La maille élémentaire du carbure de bore B4C est bien connue et composée de 15 atomes : 11 atomes de B et un de C formant un icosaèdre (B11C), lequel est relié soit directement aux autres icosaèdres, soit à des chaînes C-B-C (voir Figure). Les excellentes propriétés de dureté de cette céramique peuvent être malheureusement perdues lors d’un choc dépassant sa limite plastique (dite limite d'Hugoniot élastique ou « Hugoniot elastic limit – HEL »), d'environ 17 GPa. Par une étude théorique, l'équipe TSM du LSI a montré que le point faible du matériau réside dans les lacunes de bore C – ☐ – C (☐ désignant la lacune) qui se forment préférentiellement dans les chaines C-B-C ([3], [4], [5]).
Le calcul montre en effet que sous haute pression ce type de lacune est instable par rapport à la formation d’une nouvelle liaison chimique C-C. Cette relaxation est responsable d’une réduction significative de volume locale autour du défaut. Cette formation de liaisons C-C se produit à une pression proche de celle où la perte de tenue mécanique est expérimentalement observée (~ 40 GPa).
Un scénario global peut alors être élaboré pour expliquer la perte de résistance mécanique du matériau : lorsque le matériau est choqué au-delà de sa limite d'Hugoniot, les dislocations sont dynamiques, et leur mouvement s'accompagne de la formation d’un grand nombre de lacunes, dont la relaxation (sous l'effet du même choc) conduit à une réduction globale de volume, entrainant la rupture du matériau.
Cette analyse, identifiant le mécanisme de fragilisation du B4C, a motivé l'exploration par la théorie, d'autres structures atomiques ayant pour caractéristique commune de posséder des chaines renforcées. Un exemple d'une telle structure est la formation de chaînes C-C dans chaque maille : (B11C)C-C (figure ci-contre). Dans ce nouveau matériau, les carbones de chaînes sont en configuration géométrique tétraédrique, comme dans le diamant.
Cette nouvelle phase a été caractérisée par le calcul quantique en théorie de la fonctionnelle de la densité (DFT), par la méthode des ondes planes et pseudo-potentiels, avec deux types de fonctionnelles d'échange et corrélation, dans l’approximation de densité locale (LDA) ou de gradient généralisé (GGA). Le calcul montre qu'elle est énergétiquement métastable par rapport à la structure initiale du B4C. Par ailleurs, le calcul des vibrations de réseau (phonons) montre que la phase est dynamiquement stable, dans l'approximation harmonique. Enfin, le calcul de toutes les constantes élastiques du second ordre montre sa stabilité mécanique.
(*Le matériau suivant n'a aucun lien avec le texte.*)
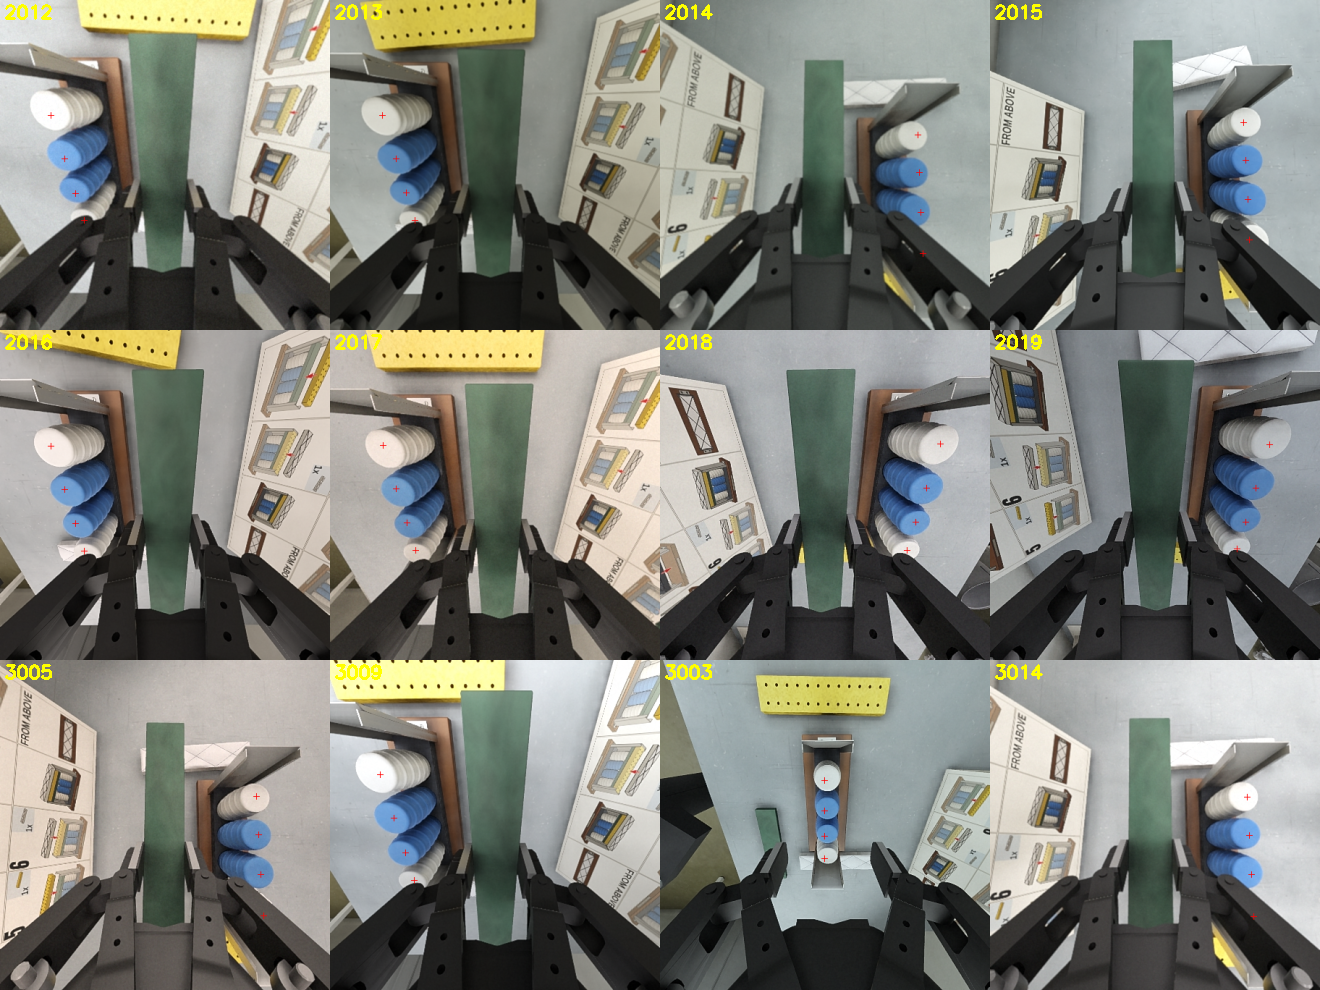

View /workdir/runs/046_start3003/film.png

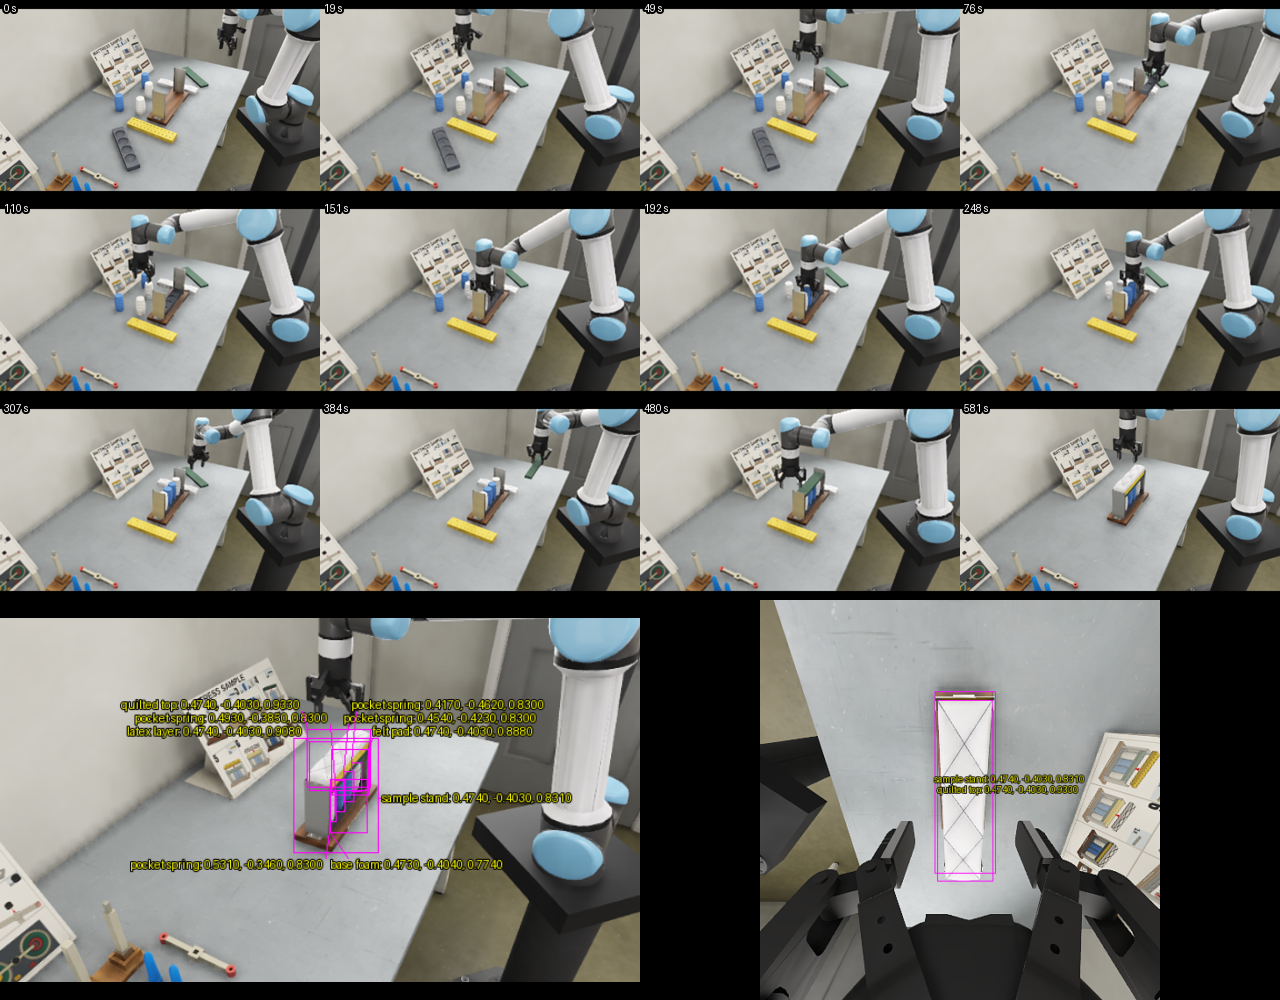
Les énergies de formations de lacunes de bore ou de carbone dans le nouveau matériau ont été ensuite calculées et on constate qu’à l’équilibre thermodynamique, les lacunes sont difficiles à former à pression ambiante et ne se forment pas sous pression. Du point de vue théorique, cette nouvelle phase apparait donc comme une bonne alternative pour remédier à la perte de tenue mécanique de B4C, tout en conservant des propriétés de dureté et d’élasticité comparables [1].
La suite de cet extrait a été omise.